The question of what is or is not essential to the business is where other facets of the amusement or zoological industry may find some breathing room in this decision.  Whereas the trial court here found that pulling trainers out of the water during killer whale shows did not affect an integral part of SeaWorld's business, perhaps the same could not be said of lion tamers at the circus or Las Vegas performers.  It may well be that, unlike SeaWorld, the perception of danger in a lion taming act or an illusion during a magic show is essential to those businesses such that removing the human element would go too far.  Likewise, it may be that removing the human element from such activities would indeed have such a “detrimental impact on … profits” that total human / animal separation would not be required.  

And, while not stated by this court, this may also explain the seeming inconsistency of allowing trainers to be in the water with whales for “husbandry” purposes (i.e. cleaning and caring for the whales) but not during performances.  There may be an implicit recognition that contact with the whales during these activities is integral to these activities, as it may also be in zoos, but is not integral to other aspects of the business, such as public performances.  Again, the Court doesn’t say this in its opinion, but it is certainly consistent with its analysis. 
 
The bottom line here, barring the Supreme Court agreeing to take this case, is that we have seen the last of SeaWorld’s trainers in the water with orcas.  Not everyone will like that (me included), but it is the reality from here on out.  The more important question for the future is whether this will have a ripple effect that could limit human interaction with animals in other contexts.  I don’t see this case mandating such limitations, but it does provide some insight into the kinds of cases where OSHA may deem such limitations necessary and appropriate.  

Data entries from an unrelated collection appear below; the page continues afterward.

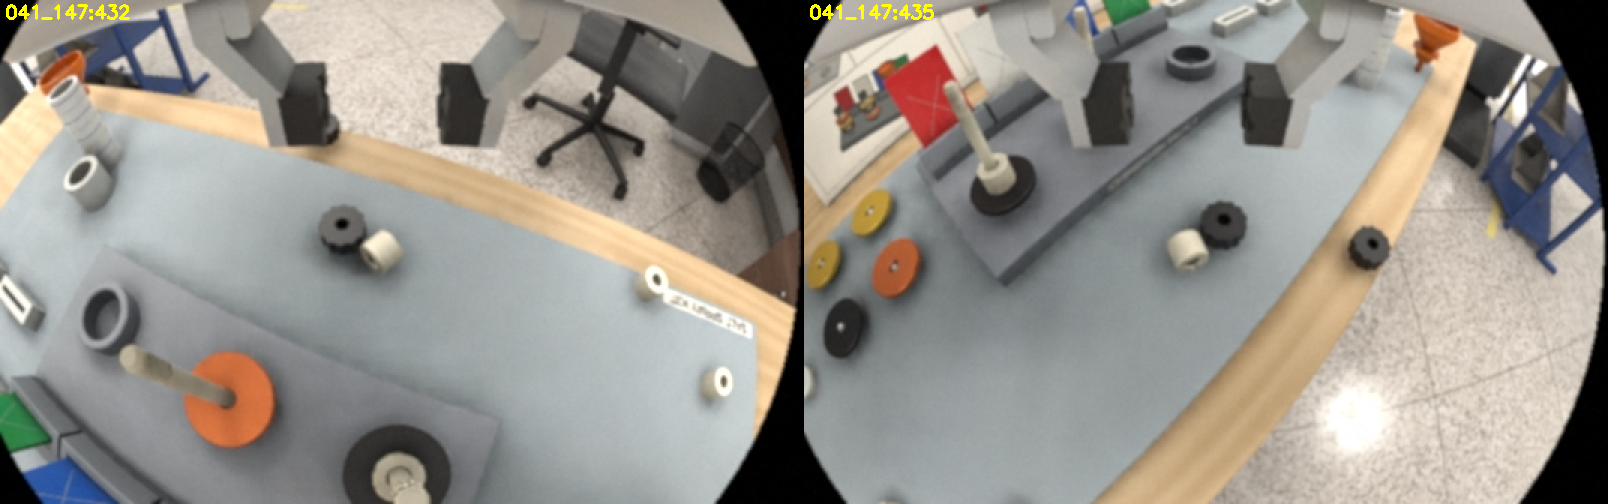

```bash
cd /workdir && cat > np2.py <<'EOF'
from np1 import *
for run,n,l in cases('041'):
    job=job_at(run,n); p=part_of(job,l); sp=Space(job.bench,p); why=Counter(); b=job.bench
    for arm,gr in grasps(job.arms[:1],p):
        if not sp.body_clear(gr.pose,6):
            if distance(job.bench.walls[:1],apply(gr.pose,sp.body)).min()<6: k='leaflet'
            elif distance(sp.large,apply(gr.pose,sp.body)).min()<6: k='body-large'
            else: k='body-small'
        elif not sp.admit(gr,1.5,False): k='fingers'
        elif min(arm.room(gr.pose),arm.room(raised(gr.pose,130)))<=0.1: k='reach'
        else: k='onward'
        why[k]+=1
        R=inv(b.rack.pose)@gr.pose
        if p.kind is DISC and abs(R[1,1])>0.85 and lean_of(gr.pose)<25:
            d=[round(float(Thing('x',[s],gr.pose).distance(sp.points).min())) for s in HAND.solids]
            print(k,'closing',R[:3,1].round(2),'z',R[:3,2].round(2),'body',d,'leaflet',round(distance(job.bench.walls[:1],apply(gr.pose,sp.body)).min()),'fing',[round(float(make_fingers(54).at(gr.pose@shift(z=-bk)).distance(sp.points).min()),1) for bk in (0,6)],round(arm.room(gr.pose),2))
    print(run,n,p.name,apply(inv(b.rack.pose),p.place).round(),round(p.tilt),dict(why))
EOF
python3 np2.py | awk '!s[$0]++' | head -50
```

UPDATE 4/14/14:  To clarify, by its terms the OSHA citations and penalties and the Court of Appeals' decision ONLY applies to SeaWorld of Florida, LLC, the entity that owns and operates SeaWorld's Orlando park.  As a technical matter, therefore, the ban on waterwork with orcas does not extend to SeaWorld's San Antonio or San Diego locations.  That said, the trial judge in this case considered evidence relating to the San Antonio and San Diego parks and specifically commented on the policy of SeaWorld Parks & Entertainment, the parent company of all SeaWorld parks, to create consistency in the animal operations between all the parks.  Thus, while not strictly applicable to these other SeaWorld locations, the Court of Appeals' decision could be be viewed as a warning of sorts about OSHA's position vis-a-vis SeaWorld's other locations should waterwork continue.  That said, there may be additional safety measures that could be implemented in San Antonio or San Diego that SeaWorld believes sufficiently distinguish these parks from Orlando so as to allow waterwork to resume notwithstanding the Court of Appeals' ruling.  Whether SeaWorld wishes to test these waters (no pun intended) is, of course, an internal business decision that I have no knowledge of and therefore cannot comment on.  Thanks to one of my readers for raising this question with me as it is a good point of clarification.

1 comment:

  1. I am not an expert in occupational law so this may sound obvious to some, however does OSHA have jurisdiction over any professional sports leagues? NFL in particular? The risks of playing professional football are substantial and well known, and the NFL seems to be reducing risk through calculated study and rule changes. Yes, the accident at SeaWorld is serious and tragic, however given the stats concerning the number positive whale interactions, aren't there recognized hazards in other occupations that are statistically more dangerous and should be examined?